Тяжело ощущать родственные связи с семьёй, расставшись с собственным телом. Оно, еще юное, щуплое, помнилось Майе теперь смутно, как фильм, просмотренный в полусне. Майя понимала, что оно где-то там, под чужими головами, уже неузнаваемо изменилось, созрело, что сейчас ему уже девятнадцать…
А здесь к родной голове Майе теперь каждую неделю доставалось тело чужое. И мать больше не любила её.
«Ох, девушка, спасибо. Прямо-таки стало легче!»
«Не за что. Помните, это лишь на неделю. Всего доброго!»
Отложив наушники и дождавшись выключения ноутбука, Майя потянулась — тело ныло и было слабым, упругого удовольствия от потягивания не случилось.
Мать вернулась со смены в магазине. Вскоре вернулся из школы брат.
— Помой полы! — бросила мать, стоило Майе появиться в гостиной. Никаких скидок на усталость или немощь тела.

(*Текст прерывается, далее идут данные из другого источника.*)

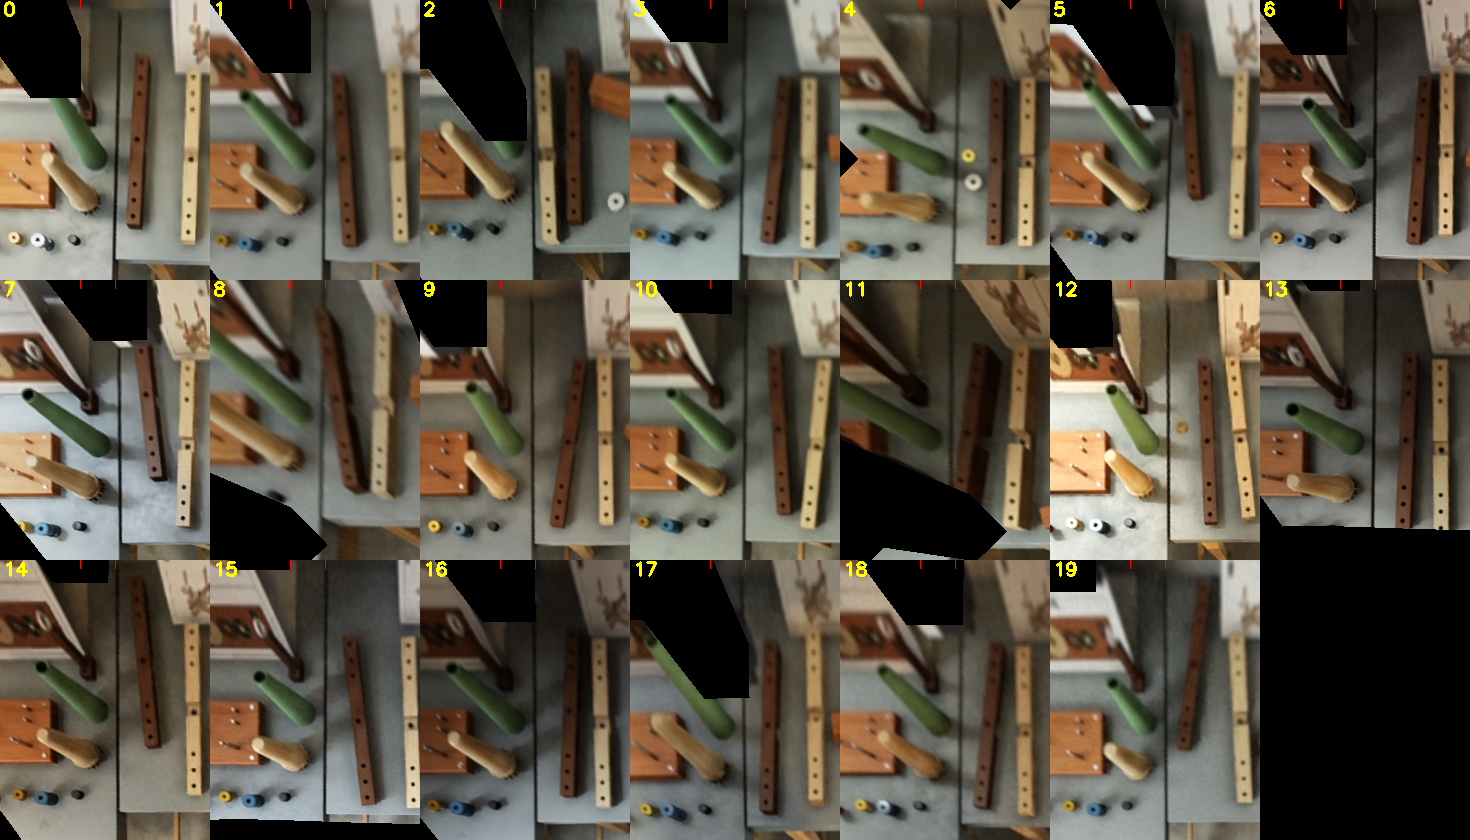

Когда Майе в том году выпало нечто с пустотой ниже правого плеча, она всё так же мыла полы и посуду, а разбитая слабостью прибывшего ей однажды набора из конечностей тоньше спиц, как и прежде, тянулась к полкам, чтобы стереть пыль… Когда брату Майи выпало тело немощного старика, он радовался: не пошёл в школу и весь день баловался, играя с дряхлой шестипалой рукой. Несправедливо, ему уже семь.
Мать прощала ему неуважение к чужим телам. Майе же всегда твердила: «Ведь у кого-то сейчас твоё. Хочешь, чтобы с ним поступали так же?» И Майя смазывала кремом чужие сухие пальцы, подстригала чужие жёлтые ногти, делала пробежку в тучном теле и усиленно питалась в худом…
Майе часто хотелось сдаться. «Люди запускали себя и прежде, до обмена телами, а сейчас вовсе — кто будет беречь чужое? Напоят, накурят, обколют, всё равно через неделю дадут новое. За больными телами ухаживать неприятно и тяжело, и кто-то просто пережидает такие недели в кровати, не своё же и ладно. Почему мне нельзя?»
Брат отказался от ужина и убежал к себе в комнату. В этот раз ему попалось взрослое женское тело, и он, судя по всему, снова проведёт вечер, перемеряя весь материн шкаф; как в прошлый раз, защемит молнией платья чужую кожу, истыкает иголками брошей… Захотелось скорее сбежать из дома.